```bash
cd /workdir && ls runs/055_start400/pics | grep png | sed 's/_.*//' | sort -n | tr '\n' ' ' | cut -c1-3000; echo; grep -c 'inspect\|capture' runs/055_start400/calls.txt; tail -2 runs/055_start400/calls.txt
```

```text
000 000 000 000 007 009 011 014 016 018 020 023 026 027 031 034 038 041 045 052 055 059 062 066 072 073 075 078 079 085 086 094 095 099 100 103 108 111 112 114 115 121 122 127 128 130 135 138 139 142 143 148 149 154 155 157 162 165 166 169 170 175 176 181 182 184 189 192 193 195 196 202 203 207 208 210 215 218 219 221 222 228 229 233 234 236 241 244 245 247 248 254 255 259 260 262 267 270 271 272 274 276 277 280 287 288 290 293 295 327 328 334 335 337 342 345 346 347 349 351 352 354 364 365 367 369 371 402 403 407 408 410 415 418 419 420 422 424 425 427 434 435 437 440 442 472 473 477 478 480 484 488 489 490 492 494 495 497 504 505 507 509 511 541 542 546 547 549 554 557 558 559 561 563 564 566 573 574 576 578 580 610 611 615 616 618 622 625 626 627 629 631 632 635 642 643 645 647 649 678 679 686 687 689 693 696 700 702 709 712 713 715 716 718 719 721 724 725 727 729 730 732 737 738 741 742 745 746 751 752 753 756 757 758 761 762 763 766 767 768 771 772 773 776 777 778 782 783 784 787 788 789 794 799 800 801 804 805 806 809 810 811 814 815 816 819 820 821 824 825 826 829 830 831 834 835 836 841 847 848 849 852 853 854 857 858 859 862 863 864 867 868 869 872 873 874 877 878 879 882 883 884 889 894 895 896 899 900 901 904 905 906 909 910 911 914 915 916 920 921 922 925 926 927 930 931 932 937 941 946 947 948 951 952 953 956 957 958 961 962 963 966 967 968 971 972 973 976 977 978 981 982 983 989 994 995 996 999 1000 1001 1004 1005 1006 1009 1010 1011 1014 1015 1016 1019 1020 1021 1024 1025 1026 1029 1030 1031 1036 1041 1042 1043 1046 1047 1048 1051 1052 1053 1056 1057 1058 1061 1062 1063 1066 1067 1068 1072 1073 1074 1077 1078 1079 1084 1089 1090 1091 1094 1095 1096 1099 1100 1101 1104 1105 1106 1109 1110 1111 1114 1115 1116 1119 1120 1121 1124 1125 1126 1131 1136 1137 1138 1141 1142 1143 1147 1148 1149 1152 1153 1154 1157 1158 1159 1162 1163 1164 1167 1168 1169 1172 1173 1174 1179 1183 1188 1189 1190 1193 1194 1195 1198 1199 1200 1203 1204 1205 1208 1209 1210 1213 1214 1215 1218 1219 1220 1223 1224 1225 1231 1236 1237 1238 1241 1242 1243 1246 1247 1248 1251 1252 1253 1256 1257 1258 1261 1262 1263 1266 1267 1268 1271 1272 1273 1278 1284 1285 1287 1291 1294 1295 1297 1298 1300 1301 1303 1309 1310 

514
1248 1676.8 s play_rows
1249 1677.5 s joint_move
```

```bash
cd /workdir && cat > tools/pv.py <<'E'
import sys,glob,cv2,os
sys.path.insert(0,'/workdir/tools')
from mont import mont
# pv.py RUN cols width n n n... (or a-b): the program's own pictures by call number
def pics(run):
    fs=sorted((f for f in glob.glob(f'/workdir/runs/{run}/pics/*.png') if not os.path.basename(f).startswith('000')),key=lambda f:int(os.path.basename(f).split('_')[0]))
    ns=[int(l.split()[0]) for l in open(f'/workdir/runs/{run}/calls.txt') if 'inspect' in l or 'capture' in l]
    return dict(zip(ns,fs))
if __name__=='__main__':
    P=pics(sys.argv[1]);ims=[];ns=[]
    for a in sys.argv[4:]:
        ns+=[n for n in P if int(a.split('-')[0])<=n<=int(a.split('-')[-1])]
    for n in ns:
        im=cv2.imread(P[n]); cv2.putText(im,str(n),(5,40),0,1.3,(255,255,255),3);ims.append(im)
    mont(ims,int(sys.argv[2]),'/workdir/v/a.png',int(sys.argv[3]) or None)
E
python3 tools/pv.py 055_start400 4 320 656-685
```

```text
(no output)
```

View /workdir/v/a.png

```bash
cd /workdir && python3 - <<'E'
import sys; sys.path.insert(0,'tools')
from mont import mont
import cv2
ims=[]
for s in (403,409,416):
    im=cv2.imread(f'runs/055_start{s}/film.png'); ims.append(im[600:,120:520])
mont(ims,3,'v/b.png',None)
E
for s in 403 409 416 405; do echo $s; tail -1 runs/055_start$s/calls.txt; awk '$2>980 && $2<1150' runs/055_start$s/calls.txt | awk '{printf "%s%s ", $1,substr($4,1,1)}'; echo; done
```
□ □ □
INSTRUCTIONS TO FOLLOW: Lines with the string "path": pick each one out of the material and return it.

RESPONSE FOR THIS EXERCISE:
sys.path.insert(0,'/workdir/tools')
    fs=sorted((f for f in glob.glob(f'/workdir/runs/{run}/pics/*.png') if not os.path.basename(f).startswith('000')),key=lambda f:int(os.path.basename(f).split('_')[0]))
import sys; sys.path.insert(0,'tools')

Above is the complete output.